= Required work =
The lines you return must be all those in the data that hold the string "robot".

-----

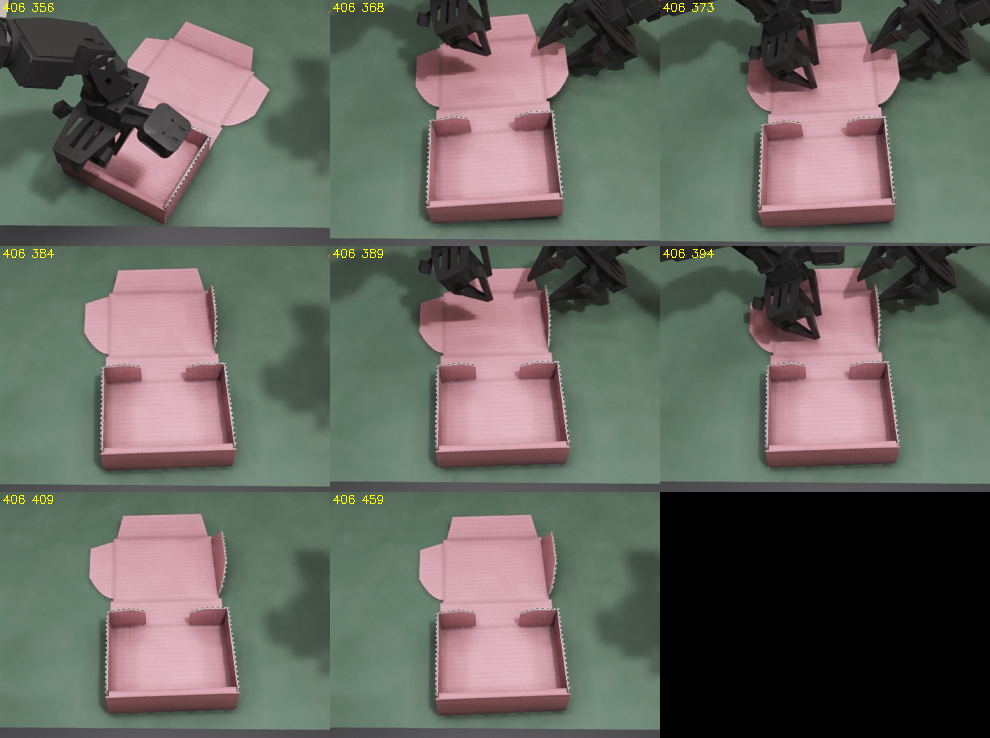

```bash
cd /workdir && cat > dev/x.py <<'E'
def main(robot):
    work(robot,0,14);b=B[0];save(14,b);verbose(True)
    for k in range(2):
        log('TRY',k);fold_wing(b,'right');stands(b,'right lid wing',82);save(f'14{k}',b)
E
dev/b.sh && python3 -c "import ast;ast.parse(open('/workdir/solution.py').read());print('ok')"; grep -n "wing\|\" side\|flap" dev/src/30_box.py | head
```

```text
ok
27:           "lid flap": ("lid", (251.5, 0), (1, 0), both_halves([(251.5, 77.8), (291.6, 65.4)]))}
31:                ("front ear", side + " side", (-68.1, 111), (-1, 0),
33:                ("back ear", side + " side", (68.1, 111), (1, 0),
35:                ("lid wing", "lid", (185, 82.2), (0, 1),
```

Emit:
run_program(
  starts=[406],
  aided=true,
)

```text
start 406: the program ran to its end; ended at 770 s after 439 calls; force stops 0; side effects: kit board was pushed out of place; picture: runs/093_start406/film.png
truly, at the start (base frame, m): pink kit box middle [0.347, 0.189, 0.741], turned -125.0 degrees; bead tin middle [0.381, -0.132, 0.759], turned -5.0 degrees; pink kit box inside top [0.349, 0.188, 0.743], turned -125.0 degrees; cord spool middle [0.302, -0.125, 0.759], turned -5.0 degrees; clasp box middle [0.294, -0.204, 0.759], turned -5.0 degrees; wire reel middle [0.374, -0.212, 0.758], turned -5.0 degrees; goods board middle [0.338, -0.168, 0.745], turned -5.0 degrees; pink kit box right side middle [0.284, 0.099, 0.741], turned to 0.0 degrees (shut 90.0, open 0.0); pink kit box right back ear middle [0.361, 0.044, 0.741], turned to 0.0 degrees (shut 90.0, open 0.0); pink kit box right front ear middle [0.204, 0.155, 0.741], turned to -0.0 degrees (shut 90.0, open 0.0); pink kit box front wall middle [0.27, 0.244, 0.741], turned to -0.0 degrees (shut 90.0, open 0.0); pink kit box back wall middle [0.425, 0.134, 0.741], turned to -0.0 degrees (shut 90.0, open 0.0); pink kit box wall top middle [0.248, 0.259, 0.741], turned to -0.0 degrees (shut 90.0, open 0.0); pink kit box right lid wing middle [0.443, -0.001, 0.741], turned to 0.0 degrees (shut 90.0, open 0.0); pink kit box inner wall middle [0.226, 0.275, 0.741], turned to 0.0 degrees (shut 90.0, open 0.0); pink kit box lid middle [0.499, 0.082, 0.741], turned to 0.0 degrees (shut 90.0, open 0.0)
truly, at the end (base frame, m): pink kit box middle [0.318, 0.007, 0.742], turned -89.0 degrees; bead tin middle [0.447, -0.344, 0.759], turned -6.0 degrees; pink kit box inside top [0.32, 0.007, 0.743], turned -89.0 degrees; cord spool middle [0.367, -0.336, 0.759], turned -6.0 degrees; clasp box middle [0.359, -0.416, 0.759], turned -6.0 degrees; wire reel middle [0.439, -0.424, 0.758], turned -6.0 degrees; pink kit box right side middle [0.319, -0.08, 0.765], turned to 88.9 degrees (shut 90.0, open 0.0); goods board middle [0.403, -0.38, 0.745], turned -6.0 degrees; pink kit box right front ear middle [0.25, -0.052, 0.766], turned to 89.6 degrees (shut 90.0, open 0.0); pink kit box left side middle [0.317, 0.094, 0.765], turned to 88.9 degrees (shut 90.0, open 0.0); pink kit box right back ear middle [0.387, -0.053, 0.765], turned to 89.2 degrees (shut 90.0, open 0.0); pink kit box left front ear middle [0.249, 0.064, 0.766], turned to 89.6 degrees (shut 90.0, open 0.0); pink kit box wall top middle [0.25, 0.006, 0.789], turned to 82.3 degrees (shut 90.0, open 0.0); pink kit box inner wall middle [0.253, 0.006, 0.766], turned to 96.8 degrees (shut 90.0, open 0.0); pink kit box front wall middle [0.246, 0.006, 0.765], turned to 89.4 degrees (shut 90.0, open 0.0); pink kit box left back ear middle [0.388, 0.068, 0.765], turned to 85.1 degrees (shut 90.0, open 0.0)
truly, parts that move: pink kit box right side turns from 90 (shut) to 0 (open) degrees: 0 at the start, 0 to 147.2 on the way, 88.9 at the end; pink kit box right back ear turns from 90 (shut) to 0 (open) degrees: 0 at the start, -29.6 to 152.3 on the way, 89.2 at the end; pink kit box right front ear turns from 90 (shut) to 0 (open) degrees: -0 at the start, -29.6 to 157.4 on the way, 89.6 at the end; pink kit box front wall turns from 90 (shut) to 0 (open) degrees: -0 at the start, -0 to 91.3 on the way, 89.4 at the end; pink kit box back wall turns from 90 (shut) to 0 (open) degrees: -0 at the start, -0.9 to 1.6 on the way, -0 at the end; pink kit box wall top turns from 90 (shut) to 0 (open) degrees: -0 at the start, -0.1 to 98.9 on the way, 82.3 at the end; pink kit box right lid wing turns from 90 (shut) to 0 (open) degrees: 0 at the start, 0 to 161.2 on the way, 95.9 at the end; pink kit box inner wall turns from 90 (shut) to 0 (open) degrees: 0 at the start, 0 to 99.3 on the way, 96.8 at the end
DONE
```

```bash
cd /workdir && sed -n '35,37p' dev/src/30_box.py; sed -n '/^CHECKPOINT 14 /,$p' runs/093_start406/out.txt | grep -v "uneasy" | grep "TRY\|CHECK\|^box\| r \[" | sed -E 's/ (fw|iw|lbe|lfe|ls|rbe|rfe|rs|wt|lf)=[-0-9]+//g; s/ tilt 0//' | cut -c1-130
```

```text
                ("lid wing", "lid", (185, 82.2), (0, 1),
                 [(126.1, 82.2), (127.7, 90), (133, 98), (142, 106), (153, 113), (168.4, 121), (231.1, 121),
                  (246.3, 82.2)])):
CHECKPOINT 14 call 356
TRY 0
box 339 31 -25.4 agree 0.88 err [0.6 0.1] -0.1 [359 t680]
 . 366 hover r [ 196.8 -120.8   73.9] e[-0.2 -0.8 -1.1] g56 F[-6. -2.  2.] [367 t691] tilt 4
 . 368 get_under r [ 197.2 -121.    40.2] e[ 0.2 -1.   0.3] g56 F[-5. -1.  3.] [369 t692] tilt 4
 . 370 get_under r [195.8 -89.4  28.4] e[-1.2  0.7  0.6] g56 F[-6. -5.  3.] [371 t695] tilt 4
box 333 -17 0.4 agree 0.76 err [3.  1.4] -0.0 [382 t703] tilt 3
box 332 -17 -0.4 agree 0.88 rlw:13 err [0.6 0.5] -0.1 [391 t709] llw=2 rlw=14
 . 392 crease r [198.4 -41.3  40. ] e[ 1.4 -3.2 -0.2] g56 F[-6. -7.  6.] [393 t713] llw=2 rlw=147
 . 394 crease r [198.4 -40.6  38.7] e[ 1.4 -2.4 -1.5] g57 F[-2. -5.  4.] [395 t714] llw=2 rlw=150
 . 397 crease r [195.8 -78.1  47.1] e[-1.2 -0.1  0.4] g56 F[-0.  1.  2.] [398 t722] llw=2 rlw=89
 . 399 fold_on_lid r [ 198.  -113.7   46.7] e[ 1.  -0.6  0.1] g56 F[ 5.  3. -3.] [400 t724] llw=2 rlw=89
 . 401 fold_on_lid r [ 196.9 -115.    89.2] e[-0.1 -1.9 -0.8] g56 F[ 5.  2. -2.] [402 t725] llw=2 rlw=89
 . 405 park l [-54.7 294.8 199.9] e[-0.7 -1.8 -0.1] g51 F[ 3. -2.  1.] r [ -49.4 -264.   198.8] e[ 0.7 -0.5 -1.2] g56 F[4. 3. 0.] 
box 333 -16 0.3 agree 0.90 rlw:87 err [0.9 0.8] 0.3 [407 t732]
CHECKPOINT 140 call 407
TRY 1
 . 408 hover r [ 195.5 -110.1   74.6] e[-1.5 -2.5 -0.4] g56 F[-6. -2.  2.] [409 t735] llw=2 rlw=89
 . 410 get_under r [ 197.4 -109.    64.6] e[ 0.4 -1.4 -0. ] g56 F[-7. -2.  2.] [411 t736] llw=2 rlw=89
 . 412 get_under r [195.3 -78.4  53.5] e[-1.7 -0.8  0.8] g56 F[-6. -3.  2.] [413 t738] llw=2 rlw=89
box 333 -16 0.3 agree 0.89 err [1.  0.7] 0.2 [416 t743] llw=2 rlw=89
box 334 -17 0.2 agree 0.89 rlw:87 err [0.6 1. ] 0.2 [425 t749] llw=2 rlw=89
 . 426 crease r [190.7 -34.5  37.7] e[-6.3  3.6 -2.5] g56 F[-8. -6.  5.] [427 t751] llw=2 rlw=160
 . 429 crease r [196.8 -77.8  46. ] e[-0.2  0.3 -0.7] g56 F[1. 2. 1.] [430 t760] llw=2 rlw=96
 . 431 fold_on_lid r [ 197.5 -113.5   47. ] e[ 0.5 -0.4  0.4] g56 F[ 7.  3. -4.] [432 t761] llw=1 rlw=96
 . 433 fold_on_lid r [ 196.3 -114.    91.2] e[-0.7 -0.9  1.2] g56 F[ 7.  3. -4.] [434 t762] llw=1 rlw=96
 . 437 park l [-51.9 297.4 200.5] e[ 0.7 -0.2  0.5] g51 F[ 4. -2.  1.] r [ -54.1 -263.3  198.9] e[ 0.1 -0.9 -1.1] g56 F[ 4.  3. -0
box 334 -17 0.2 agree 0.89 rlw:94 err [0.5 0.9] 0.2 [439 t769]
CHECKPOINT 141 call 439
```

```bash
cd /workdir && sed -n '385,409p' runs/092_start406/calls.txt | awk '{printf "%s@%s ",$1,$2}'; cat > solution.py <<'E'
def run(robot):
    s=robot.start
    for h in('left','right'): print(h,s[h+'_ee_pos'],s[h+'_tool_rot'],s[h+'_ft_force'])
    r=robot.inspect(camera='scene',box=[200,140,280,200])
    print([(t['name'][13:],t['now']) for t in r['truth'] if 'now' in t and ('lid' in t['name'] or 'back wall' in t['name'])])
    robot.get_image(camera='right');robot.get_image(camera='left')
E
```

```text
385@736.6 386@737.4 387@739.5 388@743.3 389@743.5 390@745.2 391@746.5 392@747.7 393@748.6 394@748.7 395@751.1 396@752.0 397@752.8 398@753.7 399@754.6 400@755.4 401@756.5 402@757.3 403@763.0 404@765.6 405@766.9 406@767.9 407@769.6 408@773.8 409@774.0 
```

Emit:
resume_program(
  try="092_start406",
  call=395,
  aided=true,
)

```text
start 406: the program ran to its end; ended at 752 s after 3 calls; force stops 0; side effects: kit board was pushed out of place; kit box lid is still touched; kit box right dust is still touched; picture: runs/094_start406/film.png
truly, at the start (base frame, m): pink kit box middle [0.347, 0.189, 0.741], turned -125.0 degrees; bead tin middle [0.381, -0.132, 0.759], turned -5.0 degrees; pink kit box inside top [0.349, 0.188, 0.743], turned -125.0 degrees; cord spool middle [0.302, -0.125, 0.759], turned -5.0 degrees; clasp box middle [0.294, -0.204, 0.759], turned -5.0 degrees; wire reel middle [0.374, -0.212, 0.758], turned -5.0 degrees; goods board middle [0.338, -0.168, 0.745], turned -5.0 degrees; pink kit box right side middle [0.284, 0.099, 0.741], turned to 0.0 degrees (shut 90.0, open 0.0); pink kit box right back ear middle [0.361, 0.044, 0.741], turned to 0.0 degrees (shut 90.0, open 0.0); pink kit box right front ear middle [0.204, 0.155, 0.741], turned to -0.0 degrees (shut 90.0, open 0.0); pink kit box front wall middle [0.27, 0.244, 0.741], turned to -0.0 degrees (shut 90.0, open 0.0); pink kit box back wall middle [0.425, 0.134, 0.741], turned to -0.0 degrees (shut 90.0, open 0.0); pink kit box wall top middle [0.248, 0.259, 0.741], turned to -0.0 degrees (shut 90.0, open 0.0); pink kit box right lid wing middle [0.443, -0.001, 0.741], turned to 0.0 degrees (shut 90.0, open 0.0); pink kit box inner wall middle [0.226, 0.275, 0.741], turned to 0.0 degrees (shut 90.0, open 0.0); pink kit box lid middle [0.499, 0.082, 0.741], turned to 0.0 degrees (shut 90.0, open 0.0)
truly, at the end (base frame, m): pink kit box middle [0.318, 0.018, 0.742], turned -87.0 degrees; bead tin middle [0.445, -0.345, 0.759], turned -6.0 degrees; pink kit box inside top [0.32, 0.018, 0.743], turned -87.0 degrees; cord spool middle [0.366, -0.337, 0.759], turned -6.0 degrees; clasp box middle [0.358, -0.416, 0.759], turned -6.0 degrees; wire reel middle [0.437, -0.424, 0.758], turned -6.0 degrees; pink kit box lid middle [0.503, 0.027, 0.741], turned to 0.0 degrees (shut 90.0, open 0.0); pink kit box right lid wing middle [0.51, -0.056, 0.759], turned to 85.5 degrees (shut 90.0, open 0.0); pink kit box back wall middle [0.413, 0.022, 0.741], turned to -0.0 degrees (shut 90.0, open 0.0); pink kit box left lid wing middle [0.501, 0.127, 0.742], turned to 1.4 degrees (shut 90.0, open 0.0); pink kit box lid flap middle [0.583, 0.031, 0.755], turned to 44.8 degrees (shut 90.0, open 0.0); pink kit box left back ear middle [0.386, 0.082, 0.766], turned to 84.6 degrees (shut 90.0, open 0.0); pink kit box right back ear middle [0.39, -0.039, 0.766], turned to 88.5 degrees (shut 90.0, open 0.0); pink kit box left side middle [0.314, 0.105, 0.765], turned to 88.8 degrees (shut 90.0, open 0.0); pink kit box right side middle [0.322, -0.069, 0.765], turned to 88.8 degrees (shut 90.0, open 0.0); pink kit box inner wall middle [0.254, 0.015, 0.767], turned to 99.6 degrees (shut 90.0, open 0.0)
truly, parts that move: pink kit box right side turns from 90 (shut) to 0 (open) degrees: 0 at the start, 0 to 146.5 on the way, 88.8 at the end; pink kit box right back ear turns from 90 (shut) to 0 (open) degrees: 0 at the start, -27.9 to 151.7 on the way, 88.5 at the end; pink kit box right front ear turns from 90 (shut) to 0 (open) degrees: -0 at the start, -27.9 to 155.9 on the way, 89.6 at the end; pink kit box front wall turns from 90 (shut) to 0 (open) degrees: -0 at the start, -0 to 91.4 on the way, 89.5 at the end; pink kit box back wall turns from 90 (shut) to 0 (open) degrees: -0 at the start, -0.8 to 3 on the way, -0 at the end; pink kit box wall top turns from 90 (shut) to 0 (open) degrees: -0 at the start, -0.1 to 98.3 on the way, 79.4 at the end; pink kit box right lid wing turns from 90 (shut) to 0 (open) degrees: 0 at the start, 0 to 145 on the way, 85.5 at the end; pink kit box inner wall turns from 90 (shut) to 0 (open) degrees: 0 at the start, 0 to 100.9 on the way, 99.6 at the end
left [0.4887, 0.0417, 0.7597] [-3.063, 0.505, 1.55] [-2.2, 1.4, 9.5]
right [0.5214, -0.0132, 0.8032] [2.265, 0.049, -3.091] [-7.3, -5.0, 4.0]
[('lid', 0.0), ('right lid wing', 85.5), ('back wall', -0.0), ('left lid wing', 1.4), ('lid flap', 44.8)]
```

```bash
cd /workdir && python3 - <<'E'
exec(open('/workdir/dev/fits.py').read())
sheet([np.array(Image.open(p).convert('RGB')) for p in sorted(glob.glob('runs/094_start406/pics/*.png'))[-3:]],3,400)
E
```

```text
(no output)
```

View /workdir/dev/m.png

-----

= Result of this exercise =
def main(robot):
    work(robot,0,14);b=B[0];save(14,b);verbose(True)
def run(robot):
    s=robot.start
    r=robot.inspect(camera='scene',box=[200,140,280,200])
    robot.get_image(camera='right');robot.get_image(camera='left')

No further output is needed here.